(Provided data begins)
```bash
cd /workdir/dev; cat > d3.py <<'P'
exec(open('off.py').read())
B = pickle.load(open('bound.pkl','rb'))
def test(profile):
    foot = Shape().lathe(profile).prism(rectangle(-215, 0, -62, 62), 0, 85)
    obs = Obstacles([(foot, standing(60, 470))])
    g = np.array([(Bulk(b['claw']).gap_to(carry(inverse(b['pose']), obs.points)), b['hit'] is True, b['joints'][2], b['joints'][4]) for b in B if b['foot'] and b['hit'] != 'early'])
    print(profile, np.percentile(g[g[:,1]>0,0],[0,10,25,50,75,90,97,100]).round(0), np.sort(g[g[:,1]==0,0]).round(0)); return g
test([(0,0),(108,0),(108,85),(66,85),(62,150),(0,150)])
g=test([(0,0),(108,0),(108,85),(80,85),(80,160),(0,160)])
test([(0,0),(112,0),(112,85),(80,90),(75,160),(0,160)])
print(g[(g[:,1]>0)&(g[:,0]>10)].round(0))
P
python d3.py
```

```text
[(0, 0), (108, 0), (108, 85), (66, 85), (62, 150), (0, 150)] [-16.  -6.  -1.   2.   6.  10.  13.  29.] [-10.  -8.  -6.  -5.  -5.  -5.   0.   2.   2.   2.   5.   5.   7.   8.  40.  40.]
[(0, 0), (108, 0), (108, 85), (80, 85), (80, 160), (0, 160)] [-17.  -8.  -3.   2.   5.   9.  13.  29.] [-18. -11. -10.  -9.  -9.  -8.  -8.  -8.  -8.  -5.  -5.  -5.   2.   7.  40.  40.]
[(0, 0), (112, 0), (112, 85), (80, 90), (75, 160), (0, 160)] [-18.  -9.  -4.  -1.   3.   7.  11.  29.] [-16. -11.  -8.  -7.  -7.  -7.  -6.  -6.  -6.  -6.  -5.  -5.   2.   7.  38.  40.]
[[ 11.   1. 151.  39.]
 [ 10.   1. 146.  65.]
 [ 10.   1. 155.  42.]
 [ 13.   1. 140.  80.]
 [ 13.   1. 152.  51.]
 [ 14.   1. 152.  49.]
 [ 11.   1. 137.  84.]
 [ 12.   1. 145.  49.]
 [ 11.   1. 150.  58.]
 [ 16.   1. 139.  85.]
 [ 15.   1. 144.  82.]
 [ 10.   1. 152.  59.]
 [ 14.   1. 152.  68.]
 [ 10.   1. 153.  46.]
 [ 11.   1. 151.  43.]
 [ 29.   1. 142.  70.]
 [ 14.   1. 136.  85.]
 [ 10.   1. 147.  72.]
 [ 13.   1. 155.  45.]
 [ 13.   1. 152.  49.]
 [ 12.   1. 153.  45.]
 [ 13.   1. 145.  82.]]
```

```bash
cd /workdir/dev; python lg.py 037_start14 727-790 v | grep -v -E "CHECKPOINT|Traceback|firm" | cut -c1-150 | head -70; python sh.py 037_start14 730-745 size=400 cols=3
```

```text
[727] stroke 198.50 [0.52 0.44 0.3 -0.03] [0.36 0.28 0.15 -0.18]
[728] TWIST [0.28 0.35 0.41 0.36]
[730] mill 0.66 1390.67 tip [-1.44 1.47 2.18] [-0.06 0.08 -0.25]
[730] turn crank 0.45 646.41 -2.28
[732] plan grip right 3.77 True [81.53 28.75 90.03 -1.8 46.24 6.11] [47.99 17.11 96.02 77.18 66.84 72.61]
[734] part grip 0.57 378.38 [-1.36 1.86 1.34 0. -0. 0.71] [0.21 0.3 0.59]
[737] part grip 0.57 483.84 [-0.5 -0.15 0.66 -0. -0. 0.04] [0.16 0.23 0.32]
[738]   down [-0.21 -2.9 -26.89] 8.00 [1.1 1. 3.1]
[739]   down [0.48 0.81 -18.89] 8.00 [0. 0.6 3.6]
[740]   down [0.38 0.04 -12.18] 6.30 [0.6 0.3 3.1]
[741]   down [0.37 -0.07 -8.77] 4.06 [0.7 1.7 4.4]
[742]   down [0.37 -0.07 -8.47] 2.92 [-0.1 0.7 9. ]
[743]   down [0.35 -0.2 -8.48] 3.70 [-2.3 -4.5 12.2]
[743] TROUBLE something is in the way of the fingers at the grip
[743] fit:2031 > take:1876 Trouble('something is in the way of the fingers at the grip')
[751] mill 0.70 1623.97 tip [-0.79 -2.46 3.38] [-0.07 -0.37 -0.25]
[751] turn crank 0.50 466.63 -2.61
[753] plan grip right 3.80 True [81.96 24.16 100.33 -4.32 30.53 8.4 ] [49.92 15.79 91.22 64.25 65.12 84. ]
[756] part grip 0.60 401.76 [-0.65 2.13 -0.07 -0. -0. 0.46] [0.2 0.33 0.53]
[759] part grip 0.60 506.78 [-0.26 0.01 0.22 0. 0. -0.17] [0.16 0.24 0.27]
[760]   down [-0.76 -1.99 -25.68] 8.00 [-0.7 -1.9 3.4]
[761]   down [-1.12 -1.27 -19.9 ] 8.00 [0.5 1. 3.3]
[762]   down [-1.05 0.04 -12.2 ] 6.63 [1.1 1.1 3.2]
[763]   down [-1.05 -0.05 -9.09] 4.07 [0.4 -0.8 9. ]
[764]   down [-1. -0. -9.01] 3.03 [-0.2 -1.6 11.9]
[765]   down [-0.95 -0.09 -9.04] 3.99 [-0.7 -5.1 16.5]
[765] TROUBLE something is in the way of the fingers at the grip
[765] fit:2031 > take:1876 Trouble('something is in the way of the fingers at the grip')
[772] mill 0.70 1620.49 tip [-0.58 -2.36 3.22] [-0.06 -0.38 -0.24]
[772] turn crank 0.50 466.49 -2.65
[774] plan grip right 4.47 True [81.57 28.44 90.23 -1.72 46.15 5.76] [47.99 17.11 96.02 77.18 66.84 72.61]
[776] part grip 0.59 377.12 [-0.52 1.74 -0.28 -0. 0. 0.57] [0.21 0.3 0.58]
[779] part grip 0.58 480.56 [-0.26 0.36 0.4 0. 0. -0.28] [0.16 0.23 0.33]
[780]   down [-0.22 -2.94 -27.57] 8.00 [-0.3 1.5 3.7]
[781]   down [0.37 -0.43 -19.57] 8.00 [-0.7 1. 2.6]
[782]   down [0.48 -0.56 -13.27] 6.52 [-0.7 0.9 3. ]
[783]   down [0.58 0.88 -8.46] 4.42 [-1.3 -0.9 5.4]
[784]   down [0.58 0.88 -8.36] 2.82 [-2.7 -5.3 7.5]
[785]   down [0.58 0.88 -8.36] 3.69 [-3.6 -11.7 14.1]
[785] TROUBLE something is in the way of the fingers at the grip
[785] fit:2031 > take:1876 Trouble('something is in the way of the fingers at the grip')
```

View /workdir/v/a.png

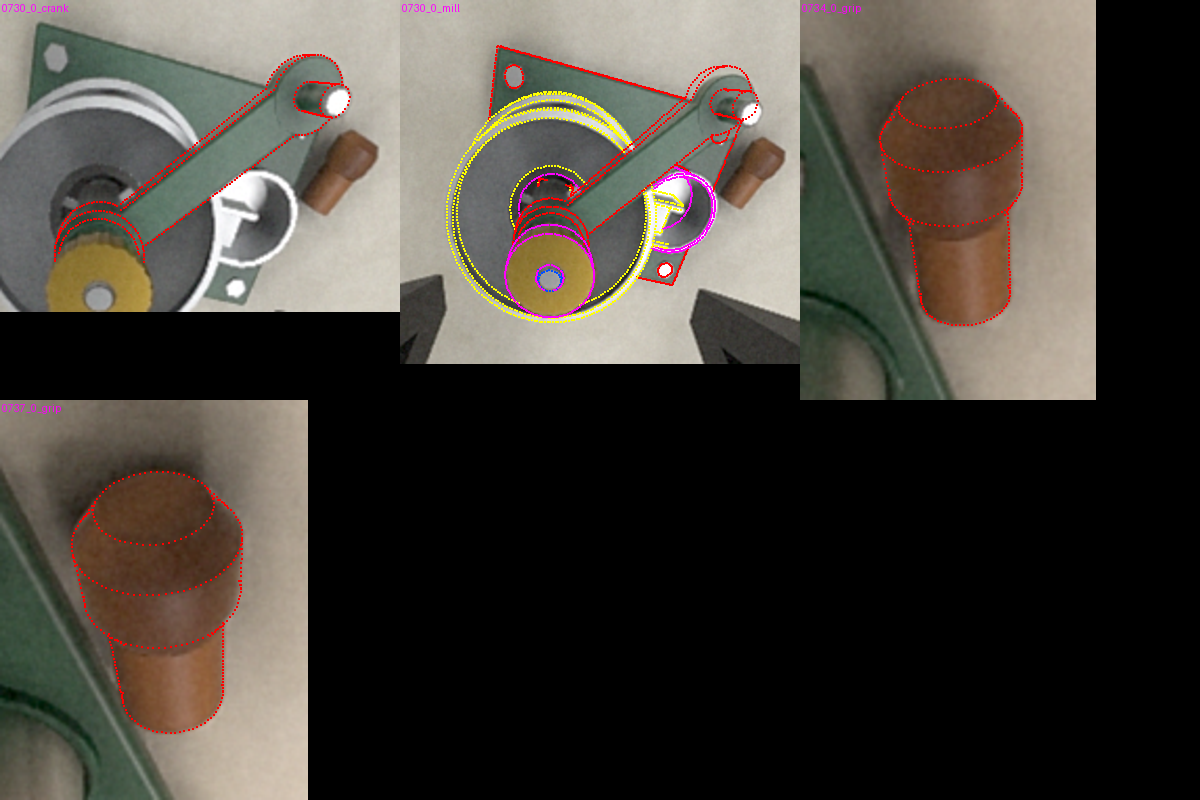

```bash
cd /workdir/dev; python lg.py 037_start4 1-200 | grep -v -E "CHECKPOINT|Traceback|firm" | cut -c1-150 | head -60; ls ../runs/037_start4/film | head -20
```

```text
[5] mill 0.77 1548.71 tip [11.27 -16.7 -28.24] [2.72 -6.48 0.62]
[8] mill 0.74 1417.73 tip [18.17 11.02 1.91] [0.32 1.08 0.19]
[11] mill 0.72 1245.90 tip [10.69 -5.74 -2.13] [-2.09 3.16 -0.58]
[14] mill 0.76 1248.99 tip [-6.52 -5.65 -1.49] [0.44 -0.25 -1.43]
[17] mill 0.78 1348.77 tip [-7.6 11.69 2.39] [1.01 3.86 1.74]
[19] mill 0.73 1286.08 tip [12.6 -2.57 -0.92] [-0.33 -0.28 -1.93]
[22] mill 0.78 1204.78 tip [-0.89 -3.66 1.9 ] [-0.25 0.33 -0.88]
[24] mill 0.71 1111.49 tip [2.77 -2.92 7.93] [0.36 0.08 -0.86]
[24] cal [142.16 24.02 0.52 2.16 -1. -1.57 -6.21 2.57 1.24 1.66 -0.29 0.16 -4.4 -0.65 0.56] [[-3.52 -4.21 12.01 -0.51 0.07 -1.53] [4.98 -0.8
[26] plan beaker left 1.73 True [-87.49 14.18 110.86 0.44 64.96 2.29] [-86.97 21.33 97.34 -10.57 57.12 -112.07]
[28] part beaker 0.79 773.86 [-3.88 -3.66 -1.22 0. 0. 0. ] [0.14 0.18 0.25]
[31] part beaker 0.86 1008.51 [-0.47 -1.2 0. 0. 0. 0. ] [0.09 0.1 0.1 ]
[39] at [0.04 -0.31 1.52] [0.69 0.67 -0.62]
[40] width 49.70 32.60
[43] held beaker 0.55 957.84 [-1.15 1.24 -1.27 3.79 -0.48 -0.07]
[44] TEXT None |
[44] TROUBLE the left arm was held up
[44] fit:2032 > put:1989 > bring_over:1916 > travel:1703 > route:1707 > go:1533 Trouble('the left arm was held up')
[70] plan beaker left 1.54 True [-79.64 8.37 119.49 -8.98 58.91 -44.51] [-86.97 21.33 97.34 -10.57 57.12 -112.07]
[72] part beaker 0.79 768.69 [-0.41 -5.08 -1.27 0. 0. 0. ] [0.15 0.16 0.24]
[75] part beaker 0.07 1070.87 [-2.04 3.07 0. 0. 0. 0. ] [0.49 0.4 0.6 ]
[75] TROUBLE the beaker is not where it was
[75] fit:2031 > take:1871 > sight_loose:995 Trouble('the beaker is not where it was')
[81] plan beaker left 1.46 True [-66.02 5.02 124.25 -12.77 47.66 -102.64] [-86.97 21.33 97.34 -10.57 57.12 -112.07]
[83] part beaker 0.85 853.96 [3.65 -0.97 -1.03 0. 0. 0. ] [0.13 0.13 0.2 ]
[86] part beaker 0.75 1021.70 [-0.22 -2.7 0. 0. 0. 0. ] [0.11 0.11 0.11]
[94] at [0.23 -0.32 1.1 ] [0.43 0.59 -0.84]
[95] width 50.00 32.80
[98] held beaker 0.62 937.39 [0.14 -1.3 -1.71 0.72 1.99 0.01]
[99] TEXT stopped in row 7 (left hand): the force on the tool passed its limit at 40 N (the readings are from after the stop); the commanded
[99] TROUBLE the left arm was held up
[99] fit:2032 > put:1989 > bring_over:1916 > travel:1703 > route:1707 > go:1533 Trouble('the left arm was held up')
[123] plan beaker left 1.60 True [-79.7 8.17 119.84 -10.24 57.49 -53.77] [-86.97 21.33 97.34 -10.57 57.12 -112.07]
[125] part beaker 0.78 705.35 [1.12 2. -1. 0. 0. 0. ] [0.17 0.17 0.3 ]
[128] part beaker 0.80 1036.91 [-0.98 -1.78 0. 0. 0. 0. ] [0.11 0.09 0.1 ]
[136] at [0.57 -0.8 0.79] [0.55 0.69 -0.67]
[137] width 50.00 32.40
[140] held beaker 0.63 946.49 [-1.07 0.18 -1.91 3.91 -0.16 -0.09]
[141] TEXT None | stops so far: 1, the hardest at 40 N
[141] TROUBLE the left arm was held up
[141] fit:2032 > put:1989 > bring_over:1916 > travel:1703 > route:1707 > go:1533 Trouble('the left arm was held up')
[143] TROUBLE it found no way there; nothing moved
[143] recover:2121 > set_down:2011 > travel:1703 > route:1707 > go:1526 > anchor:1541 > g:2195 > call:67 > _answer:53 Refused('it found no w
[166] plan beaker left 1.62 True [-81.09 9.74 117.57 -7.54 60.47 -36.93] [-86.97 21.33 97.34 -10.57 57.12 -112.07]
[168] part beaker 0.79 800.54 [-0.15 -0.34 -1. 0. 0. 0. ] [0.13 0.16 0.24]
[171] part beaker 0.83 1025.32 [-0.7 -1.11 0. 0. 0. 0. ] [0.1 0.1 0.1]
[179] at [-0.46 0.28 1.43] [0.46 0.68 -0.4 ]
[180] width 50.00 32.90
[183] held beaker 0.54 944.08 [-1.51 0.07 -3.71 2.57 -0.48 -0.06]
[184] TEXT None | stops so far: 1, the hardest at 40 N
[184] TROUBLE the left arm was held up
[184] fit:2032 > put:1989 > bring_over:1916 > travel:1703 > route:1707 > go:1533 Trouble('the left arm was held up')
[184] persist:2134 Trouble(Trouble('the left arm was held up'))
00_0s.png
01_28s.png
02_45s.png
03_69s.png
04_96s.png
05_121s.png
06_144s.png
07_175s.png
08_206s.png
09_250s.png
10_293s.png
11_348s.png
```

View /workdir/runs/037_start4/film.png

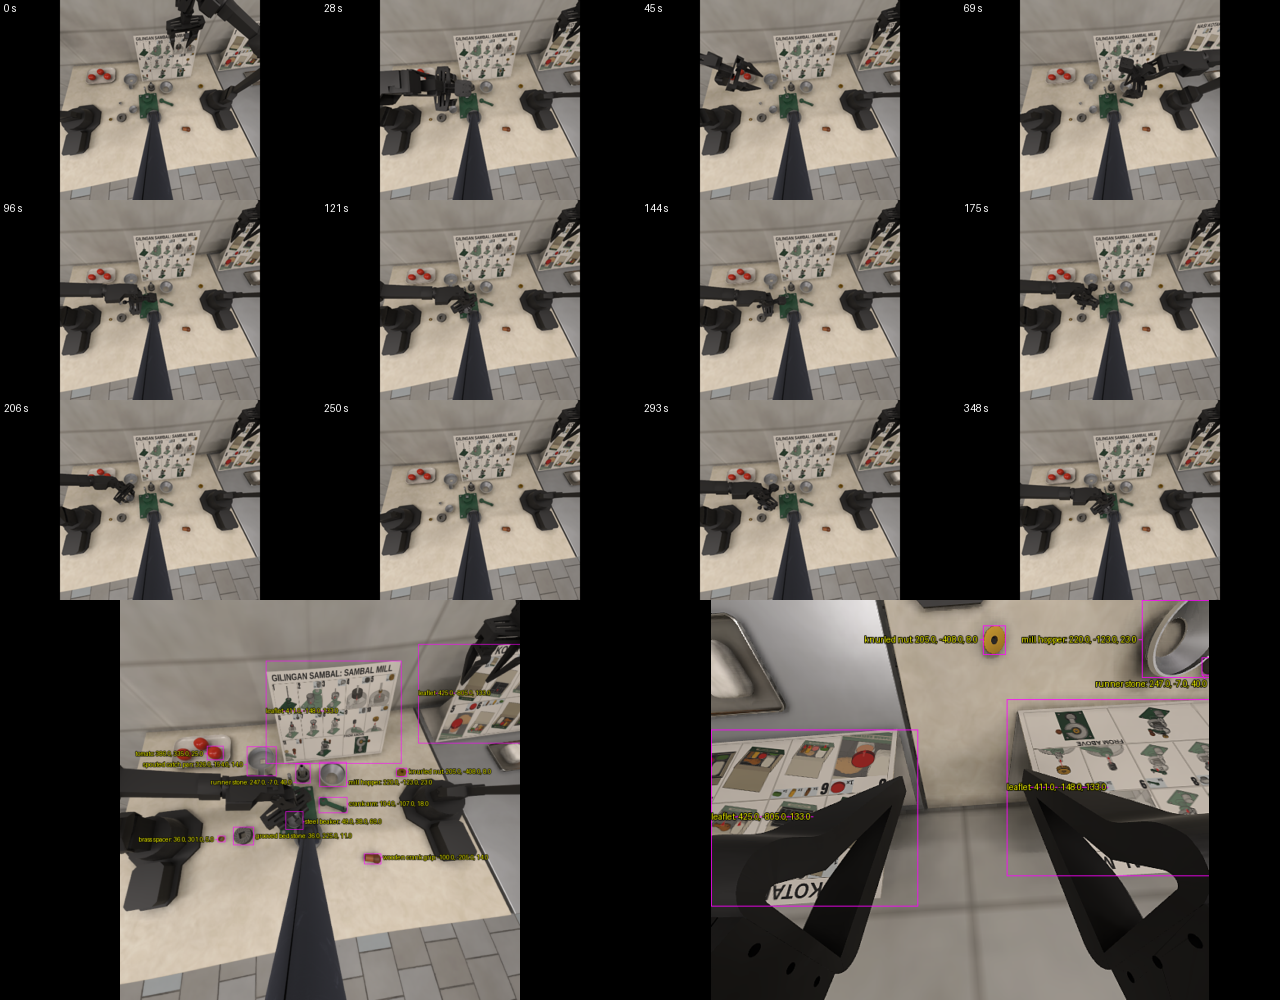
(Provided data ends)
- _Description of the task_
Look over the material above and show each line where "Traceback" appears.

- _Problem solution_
cd /workdir/dev; python lg.py 037_start14 727-790 v | grep -v -E "CHECKPOINT|Traceback|firm" | cut -c1-150 | head -70; python sh.py 037_start14 730-745 size=400 cols=3
cd /workdir/dev; python lg.py 037_start4 1-200 | grep -v -E "CHECKPOINT|Traceback|firm" | cut -c1-150 | head -60; ls ../runs/037_start4/film | head -20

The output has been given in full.